In reality, fighter jet pilots requires an incredible amount of training and precision which makes sense considering you’re flying around a machine that costs tens of millions of dollars. The training they receive is second to none, but there’s way more that goes to being a fighter pilot than eliminating bad guys and showing off in air shows.
The first and most important thing that aircraft pilots learns how to do is to stay alive, making split seconds decision that could safe not only their own lives but the lives of those around them. So when things go south for a pilot, they have to instinctively know when to eject from the aircraft all while figuring out how to avoid as much collateral damage as possible.
It is an incredibly hard thing to train for, and even harder to do when the situation calls for it. Here Are 3 pilots who ejected at the last seconds;
Flight Lieutenant Abayomi Dairo.Photo Credit: Nigerian Air Force Facebook Page.
Intense fire from bandits caused a Nigerian fighter jet to crash in northwestern Zamfara State, but the pilot survived by ejecting from the aircraft. Pilot Abayomi Dairo succesfully ejected, evaded several bandit hideouts and eventually made his way to an army unit under cover of darkness.
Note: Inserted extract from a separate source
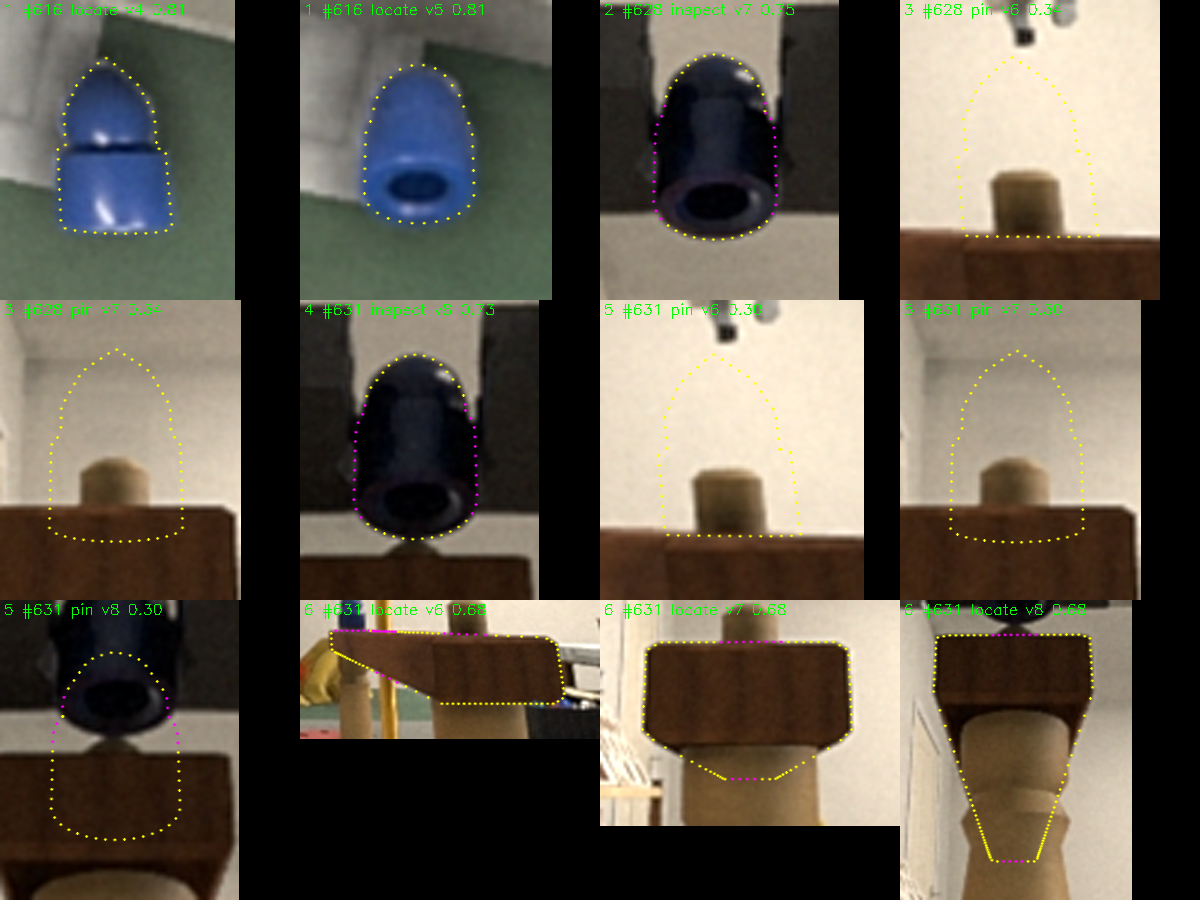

According to a statement by the Nigerian Air Force, on 18 July, 2021, at about 12.45 pm, a Nigerian Air Force (NAF) Alpha Jet aircraft, returning from a successful air interdiction mission between the boundaries of Zamfara and Kaduna State, came under intense enemy fire which led to its crash in Zamfara State.
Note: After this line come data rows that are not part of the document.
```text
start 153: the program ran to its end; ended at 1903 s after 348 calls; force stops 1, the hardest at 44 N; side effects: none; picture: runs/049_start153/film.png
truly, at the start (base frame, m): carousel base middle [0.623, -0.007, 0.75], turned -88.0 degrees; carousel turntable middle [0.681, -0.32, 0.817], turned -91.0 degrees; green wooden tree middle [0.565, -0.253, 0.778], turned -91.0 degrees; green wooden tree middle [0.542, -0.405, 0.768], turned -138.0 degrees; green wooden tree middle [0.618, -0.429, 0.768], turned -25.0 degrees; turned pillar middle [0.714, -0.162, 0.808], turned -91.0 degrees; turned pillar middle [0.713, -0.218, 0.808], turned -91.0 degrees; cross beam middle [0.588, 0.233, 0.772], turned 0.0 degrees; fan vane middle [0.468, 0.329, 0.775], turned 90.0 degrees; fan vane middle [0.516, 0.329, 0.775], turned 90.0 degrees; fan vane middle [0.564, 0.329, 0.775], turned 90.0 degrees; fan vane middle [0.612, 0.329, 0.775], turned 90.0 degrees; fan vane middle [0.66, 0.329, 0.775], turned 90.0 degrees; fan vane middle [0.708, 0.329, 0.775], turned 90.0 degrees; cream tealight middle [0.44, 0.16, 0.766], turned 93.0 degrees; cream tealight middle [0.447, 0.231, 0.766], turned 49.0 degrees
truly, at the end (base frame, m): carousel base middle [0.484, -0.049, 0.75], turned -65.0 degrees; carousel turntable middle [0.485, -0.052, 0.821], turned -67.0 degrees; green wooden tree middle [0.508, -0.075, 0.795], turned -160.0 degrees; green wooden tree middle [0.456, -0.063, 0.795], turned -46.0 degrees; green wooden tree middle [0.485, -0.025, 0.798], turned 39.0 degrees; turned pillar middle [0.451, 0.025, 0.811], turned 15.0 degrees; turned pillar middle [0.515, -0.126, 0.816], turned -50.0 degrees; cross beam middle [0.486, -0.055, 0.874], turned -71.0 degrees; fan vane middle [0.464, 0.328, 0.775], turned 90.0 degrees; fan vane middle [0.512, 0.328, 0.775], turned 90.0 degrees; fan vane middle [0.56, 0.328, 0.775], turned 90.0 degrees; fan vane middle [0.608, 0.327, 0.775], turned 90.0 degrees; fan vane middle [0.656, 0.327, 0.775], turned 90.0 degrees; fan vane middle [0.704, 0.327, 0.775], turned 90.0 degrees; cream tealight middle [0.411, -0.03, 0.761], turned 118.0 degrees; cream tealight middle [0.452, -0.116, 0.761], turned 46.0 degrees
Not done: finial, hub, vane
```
Luckily, the gallant pilot of the ill-fated aircraft, Flight Lieutenant Abayomi Dairo, successfully ejected from the aircraft.
TJG Jon Vanbragt.
According to LT. Vanbragt; “on January 29, 2005, I was making my first night trap in the fleet onboard USS Kitty Hawk as a brand new “nugget” pilot in a F/A-18F Super Hornet. On the trap, the 3 arresting cable parted and I felt the jet buck forward and accelerate as I saw the lights of the edge of the landing area passing under my nose gear at 48 knots: Even as an inexperienced Lieutenant Junior Grade, I knew it was time to eject. The SJU-17A (Mk 14) NACES ejection seat saved my life that night, despite ejecting on the ragged edge of the published envelope.
Three days later, I strapped back into another F/A-18F and flew again with total confidence, that should the worst happen again, I could implicitly trust the NACES ejection seat to keep me alive, safe and sound.”
Andre Ricardo Moreira.
In a publication on Martin-baker.com, pilot Andre Ricardo Moreira noted; “I am grateful to God in first, to Martin-Baker, and the maintenance team of the ejection seats, because on October 31, 2007 I was successfully ejected, in which I did not suffer any injury, leaving the accident.
It is with great satisfaction that I write this statement 13 years after the event and I am alive to tell the story. During the test flight after completing scheduled inspection, the aircraft had an engine failure, preventing sufficient thrust to allow the aircraft to reach its destination safely. At that moment, the pilot commanded the ejection about 400 meters from the airstrip, still inside the Air Force Academy.